How the Hawaii Fires Shift Us Toward Centering Local Voices

Teanna Sunberg
3 min readAug 15, 2023


Photo by Jin Lim on Unsplash

As raging wildfires in Maui this week tragically took the lives of 93, displaced thousands, and devastated the historic town of Lahaina, a #Realnewsnobullshit Instagram post about caught my eye. Their 890K followers rely on the grassroots, self-proclaimed unbiased journalism that merits their growing base, yet the Thursday post asked followers whether their journalists should fast track to Maui to cover the unfolding wildfire story. Three hours into the life of that post, they had nearly 5000 likes and hundreds of comments, predominantly voicing a resounding ‘No, don’t go!’ to their question.

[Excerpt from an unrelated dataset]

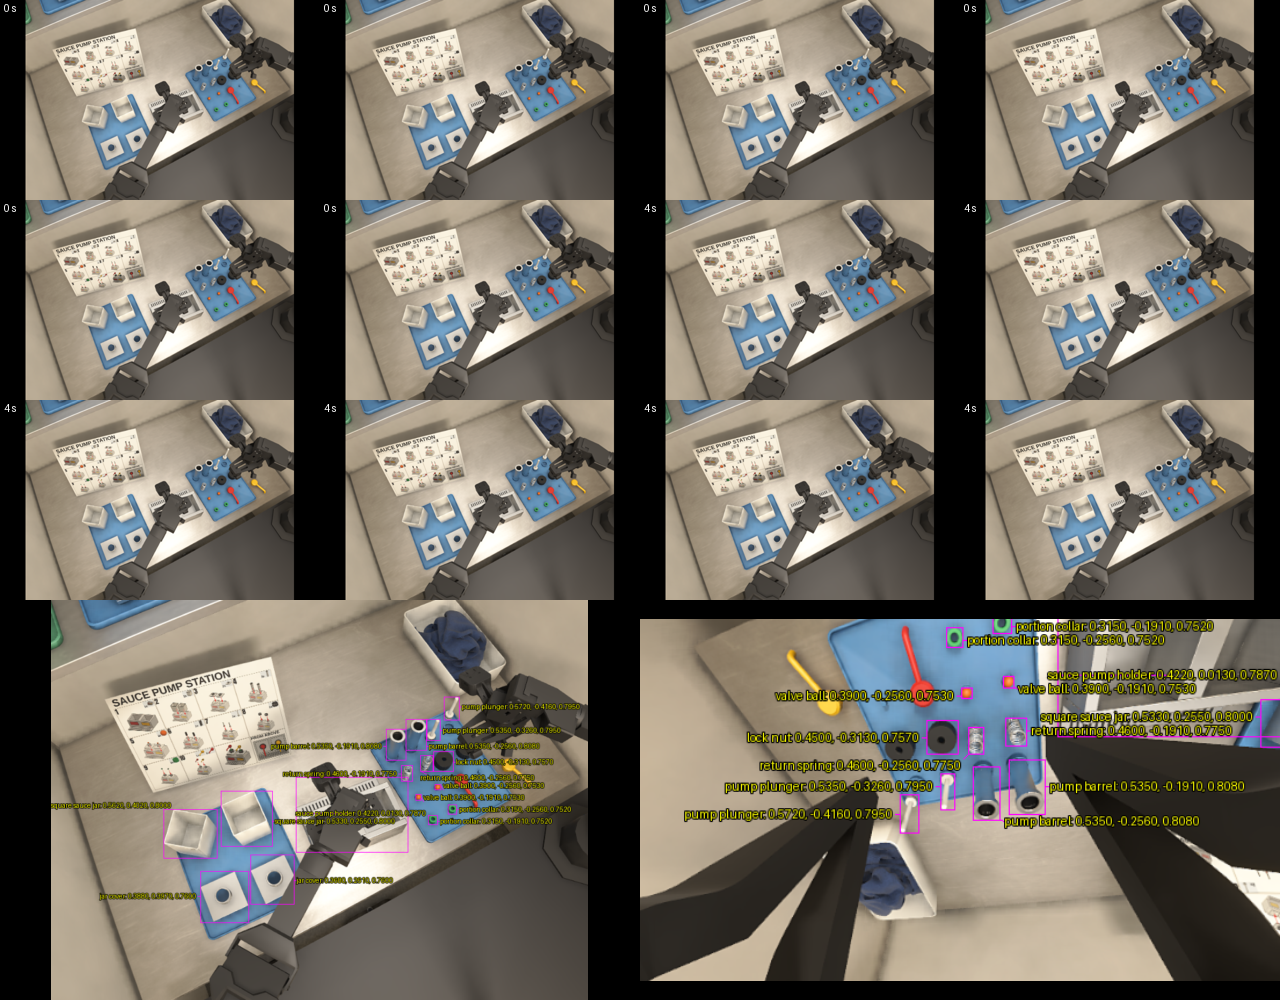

The commentors advocated for protecting hotel spaces as emergency housing for displaced residents and local responders. They voiced criticism around promoting voluntourism and advocated for the resourcing and magnification of local news media voices over outside media sources. This seems to be an unsustainable business strategy for a news organization like #realnewsnobullshit, but the ‘don’t go’ from their followers was adamant. Why?

The comments are indicative of a post-colonial shift towards centering local voices and expertise over professionalized agencies. This is an emerging criticism of organizations that fail to prioritize local experience and cultural voice in humanitarian emergencies. It has wide implications for disaster response and humanitarian aid, and it will also impact universities and churches who use experience-learning trips in their programming.

Humanitarian Aid

A Foreign Affairs research article in 2015 by Barnett and Walker (2015) predicted that the “already overextended” humanitarian system would “soon be tested as never before” (p. 130). Later that month, the historic migration of 1.5 million Middle Eastern people into Europe began.

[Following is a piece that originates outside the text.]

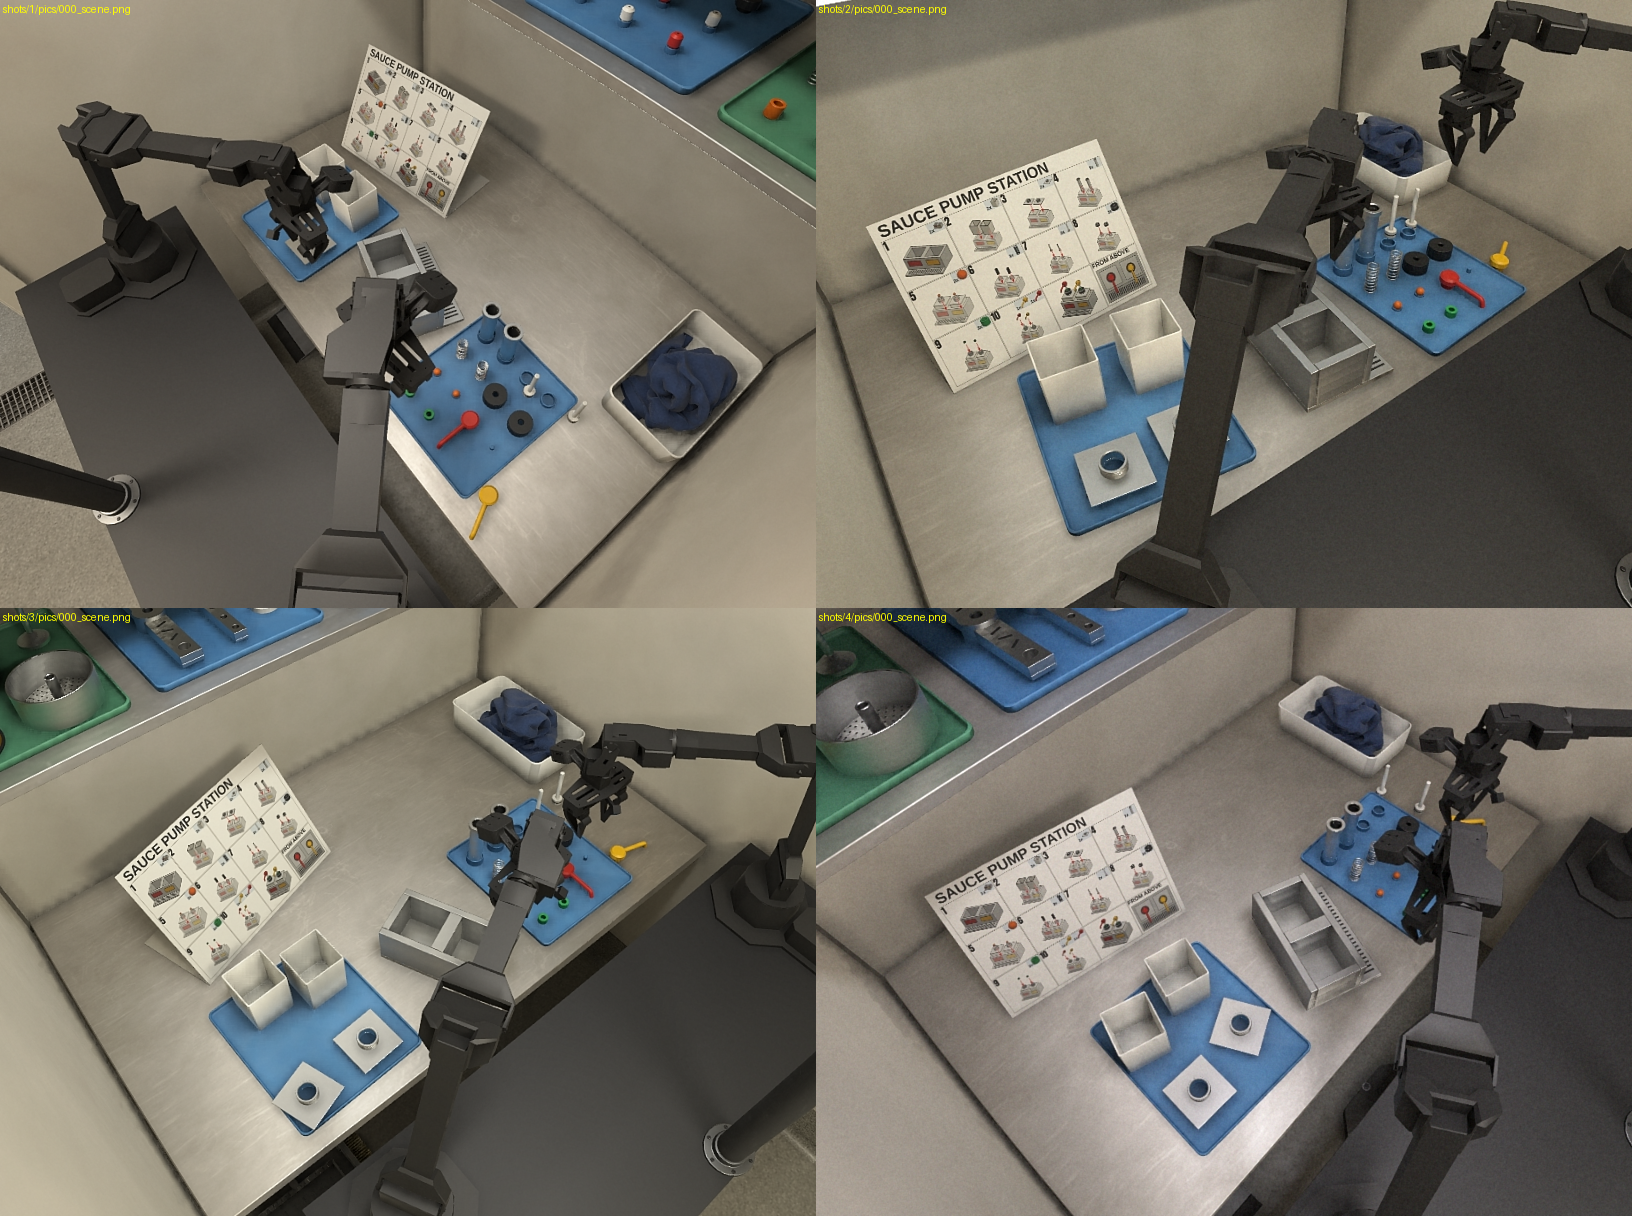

In their article, Regime change for humanitarian aid, Barnett and Walker introduce the idea of emergent and convergent humanitarian response. Emergent humanitarians are local people who become unplanned first responders to rapid-onset emergencies, like the Maui fires or the earthquakes in Syria and Turkey or the response of Poles to the war in Ukraine.

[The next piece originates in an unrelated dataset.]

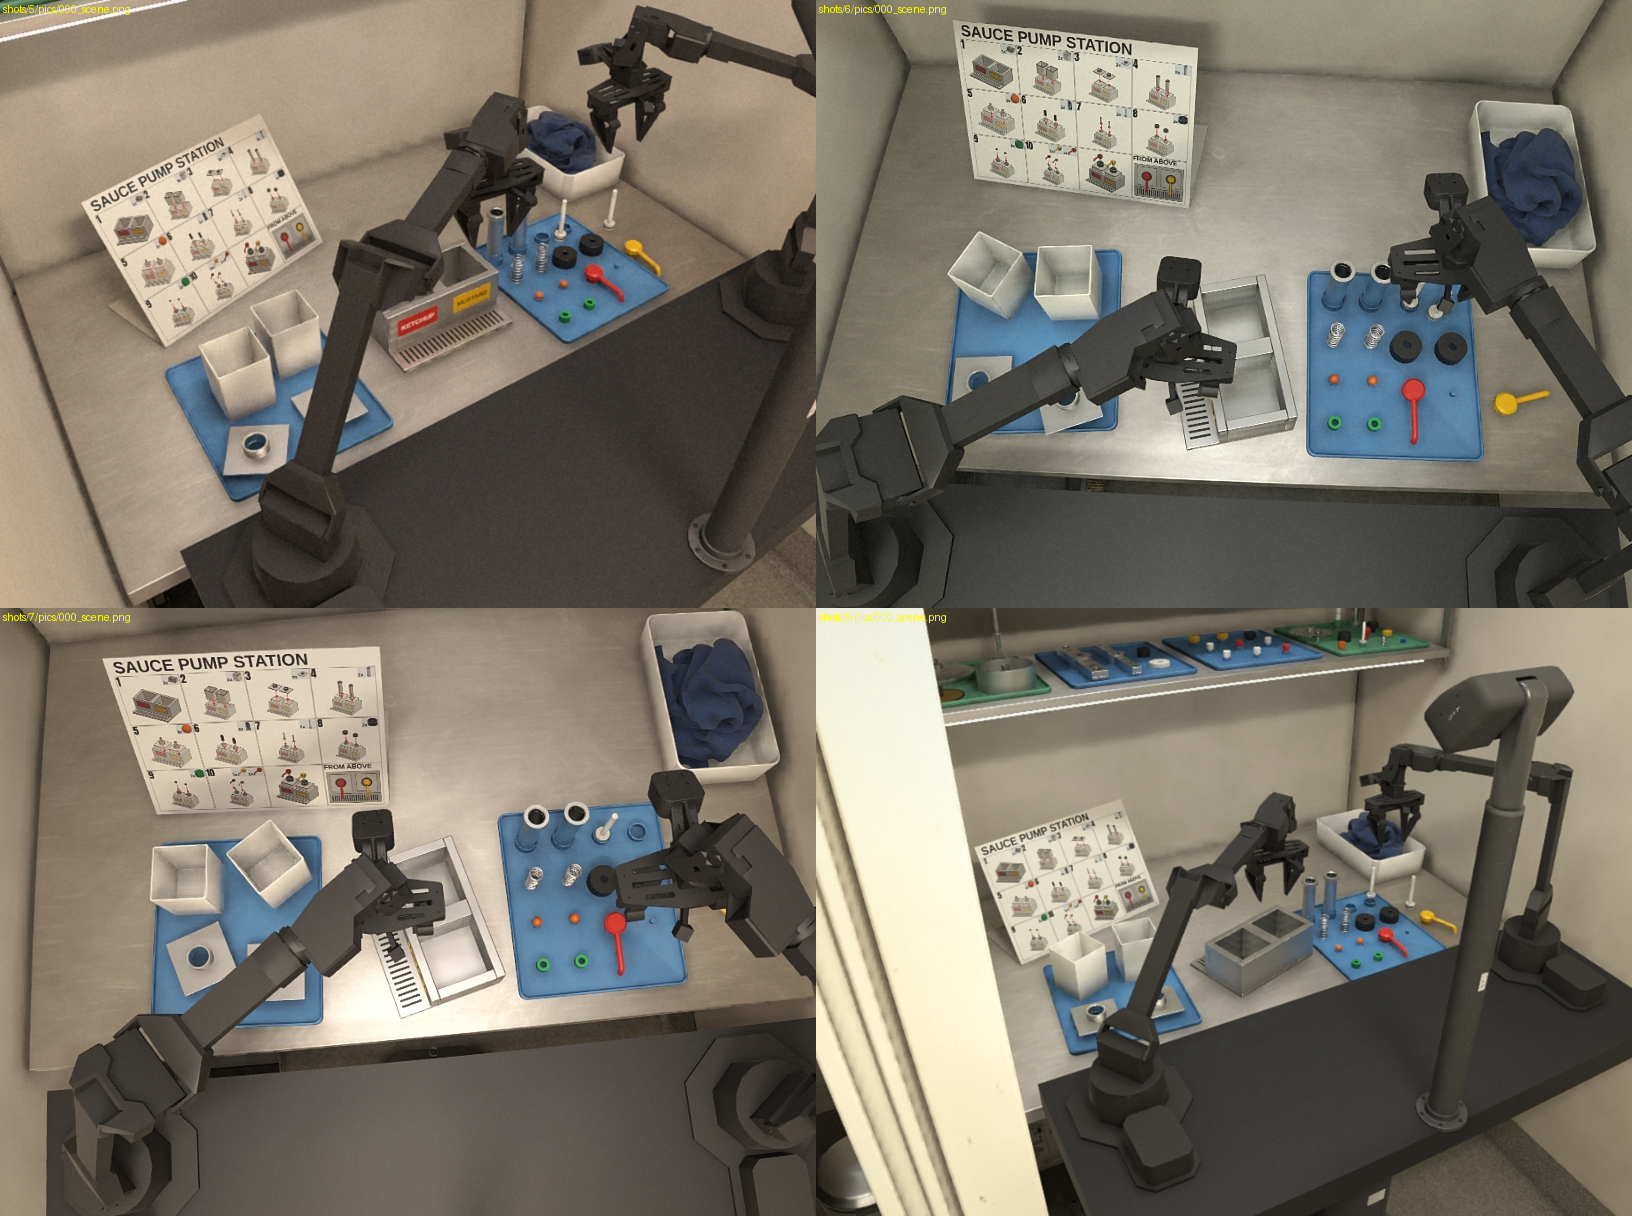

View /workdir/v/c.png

Newer research is showing that local humanitarians are rarely invited into designing projects or monitoring them, but they diagnose their community problems, implement projects, and provide first response (Barnett and Walker, 2015, Van Voorst, 2019). In other words, the power and the voice of local communities is frequently limited or negated by professionalized humanitarian organizations.

Experience-Learning Trips

In the same vein, Anderson, et al. (2021) discuss white savior recreation. For those against critical race theory, this article may feel offensive. The authors call for an awareness of historical and structural barriers that sit at the root of systemic injustice. While the authors are not against experience-learning trips, they do advocate for entering trips with critical reflection, reciprocal learning, and civic responsibility. This requires responsibility and research around how a program can be effective. It also demands that we apply practical and intentional strategies that refrain from contributing to ongoing Othering narratives.

Local Voices

Thursday’s #realnewsnobullshit post emphasizes the emerging pressure on humanitarian NGOs, INGOs, national and international media organizations to take a posture of learning. They face increasing criticism if they fail to adjust toward strategies that center, resource, and empower local people as experts in their own local communities.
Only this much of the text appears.